Robotics Based Therapy in Chilean Children with Autism Spectrum Disorder (ASD)

Saturday, May 13, 2017: 12:00 PM-1:40 PM
Golden Gate Ballroom (Marriott Marquis Hotel)
L. Madariaga1, A. C. Yanez2, M. Troncoso2, J. Albo-Canals3, C. López2, P. González2, P. Lagos2, M. Fernández2 and M. Dorochesi1, (1)Product Design Engineering, Federico Santa Maria Technical University, Valparaíso, Chile, (2)Child Neuropsychiatry Service, San Borja Arriaran Hospital, Santiago, Chile, (3)Engineering School, La Salle – Ramon Llull University, Barcelona, Spain
Background: Technology appeals ASD children. The use of this interest to help them improve socialization skills has received increasing research attention in the last decade (Dautenhahn, K. et al, 2002). Furthermore, special interest of ASD children for LEGO toys has been observed because they are highly structured, systematic and predictable. Studies have shown their usefulness when applied in the appropriate therapeutic context; they can decrease disruptive behaviors and improve social skills in ASD children, in a spontaneous and entertaining way, being less exhausting for patients and therapists (Legoff et. al 2006; Owens et. al 2008). However no data or results has been reported in the Chilean context.

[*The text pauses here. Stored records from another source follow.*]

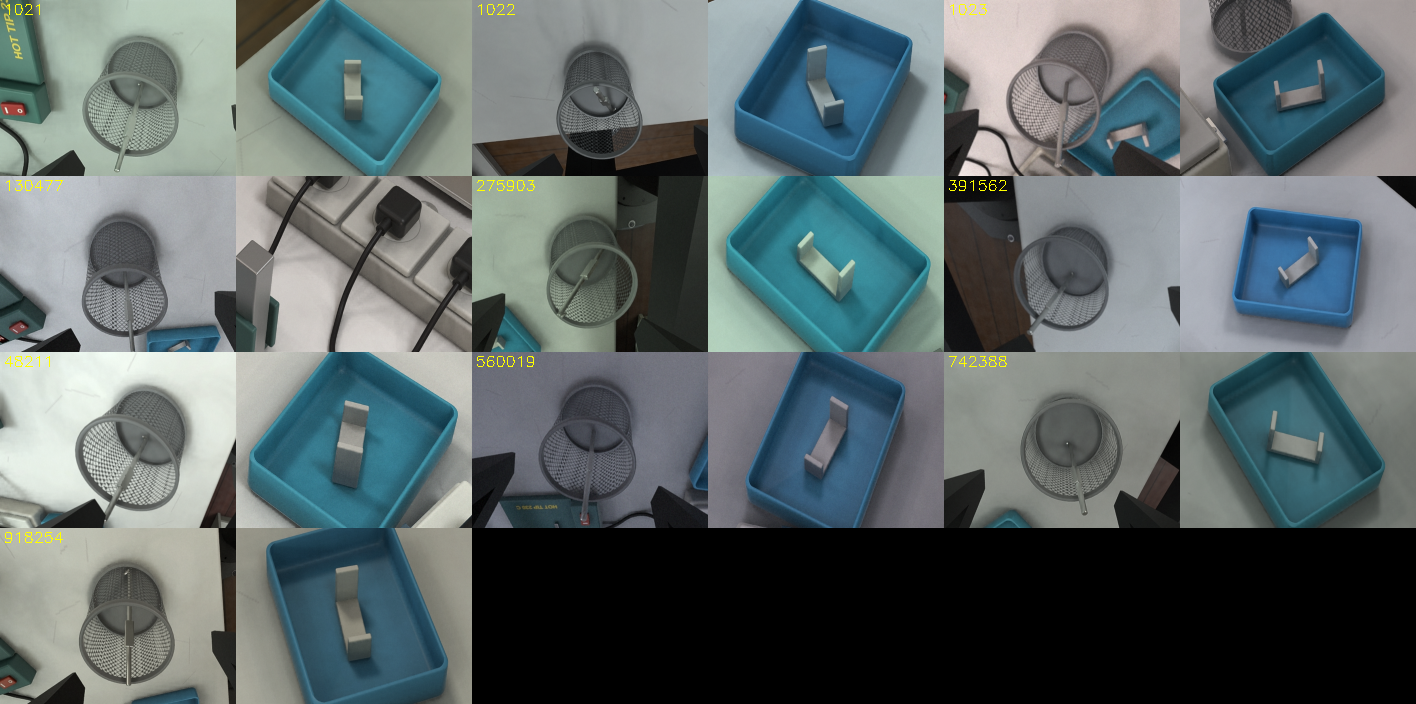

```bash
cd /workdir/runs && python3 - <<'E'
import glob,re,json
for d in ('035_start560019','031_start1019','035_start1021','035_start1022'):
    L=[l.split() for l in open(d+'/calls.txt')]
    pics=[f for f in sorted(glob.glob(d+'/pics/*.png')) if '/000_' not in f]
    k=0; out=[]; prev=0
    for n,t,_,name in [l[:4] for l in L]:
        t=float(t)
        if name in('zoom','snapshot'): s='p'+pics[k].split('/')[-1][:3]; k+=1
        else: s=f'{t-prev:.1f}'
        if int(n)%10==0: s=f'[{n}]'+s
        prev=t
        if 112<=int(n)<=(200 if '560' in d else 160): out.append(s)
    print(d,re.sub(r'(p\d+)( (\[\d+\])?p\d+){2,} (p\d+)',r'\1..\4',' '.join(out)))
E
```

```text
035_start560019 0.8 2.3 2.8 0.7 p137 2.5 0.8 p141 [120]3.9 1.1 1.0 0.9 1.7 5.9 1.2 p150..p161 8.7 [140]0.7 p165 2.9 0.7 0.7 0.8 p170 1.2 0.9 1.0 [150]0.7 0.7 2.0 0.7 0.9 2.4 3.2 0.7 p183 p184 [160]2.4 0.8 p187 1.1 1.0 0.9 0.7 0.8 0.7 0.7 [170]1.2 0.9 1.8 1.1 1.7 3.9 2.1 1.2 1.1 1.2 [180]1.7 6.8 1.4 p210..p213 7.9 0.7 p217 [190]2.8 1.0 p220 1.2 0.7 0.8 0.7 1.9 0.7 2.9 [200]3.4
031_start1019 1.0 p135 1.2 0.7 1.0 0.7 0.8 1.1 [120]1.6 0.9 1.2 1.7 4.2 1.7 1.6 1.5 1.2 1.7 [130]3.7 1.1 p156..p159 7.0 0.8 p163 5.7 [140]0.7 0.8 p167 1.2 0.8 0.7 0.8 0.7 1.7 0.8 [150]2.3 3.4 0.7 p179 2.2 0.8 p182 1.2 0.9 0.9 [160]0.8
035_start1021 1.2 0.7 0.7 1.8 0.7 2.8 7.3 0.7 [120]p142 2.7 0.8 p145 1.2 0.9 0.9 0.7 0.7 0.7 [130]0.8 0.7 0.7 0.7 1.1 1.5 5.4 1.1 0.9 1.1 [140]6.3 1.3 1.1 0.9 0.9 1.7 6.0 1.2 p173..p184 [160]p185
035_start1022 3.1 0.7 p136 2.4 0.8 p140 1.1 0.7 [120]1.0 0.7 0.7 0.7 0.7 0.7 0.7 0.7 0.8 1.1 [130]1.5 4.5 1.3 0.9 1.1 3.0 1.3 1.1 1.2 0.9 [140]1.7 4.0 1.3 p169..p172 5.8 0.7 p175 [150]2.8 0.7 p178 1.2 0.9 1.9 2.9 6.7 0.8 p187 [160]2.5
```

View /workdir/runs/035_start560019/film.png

Objectives: To determine whether robotics based therapy improves social skills in a group of Chilean ASD children under treatment in a Child Neuropsychiatry Hospital Service, representative of Chile´s context, because of its national referral center condition.

Methods: Cases and controls, prospective longitudinal study. 3 groups of 4 children with ASD diagnosis, confirmed with Autism Diagnostic Observation Schedule (ADOS); age higher than 9 years, normal intellectual coefficient with WISC (Wechsler intelligence scale for children). A group participated in workshops of LEGO Robotics (LEGOr-w), the second in workshops of social skills (SS-w) and the last one was not intervened. Both workshops lasted 10 sessions, and were performed once every two weeks

Results: 4 children of male sex in each group, average age: 11 years. Comparable groups. Vineland: significant differences in categories: socialization (p=0.002) and communication (p=0.039) comparing initial and final average scores of the 3 groups. No differences between groups (p>0.05, confidence level of 95%). Video coding: Children that joined LEGOr-w improved the following behaviors: initiation of meaningful conversation, autonomy for resolution of problems; less disruption to other, less echolalia, fewer episodes of discouragement or abandonment of the activity, however, these changes did not have statistical significance. Surveys: Statistically non-significant difference between scores of satisfaction surveys comparing initial and final assessments of parents and children in both workshops. Workshop attendance: Statistically significant difference in the attendance between the LEGOr-w and the SS-w (p=0.009), being the LEGO robotics group the one with better participation.

Conclusions: Better adherence to LEGOr-w, no differences in Vineland between groups, while the three improved. Novel intervention oriented towards users of Chilean public health system with restricted access to technology and limited offer of therapeutic interventions. Therapy aimed towards an age group where indifference attitudes have negative impact on interventions, contrary to the observations of this study sample. Further research could measure social behavior using the Gilliam Autism Rating Scale-2 in Spanish version and increase the total number of sessions and participants to observe the likelihood of improved socialization, as reported in literature. Maternal interviews in LEGOr-w final session reported improvement in fine motor skills of children; this could be measured in further robotics-based therapy research.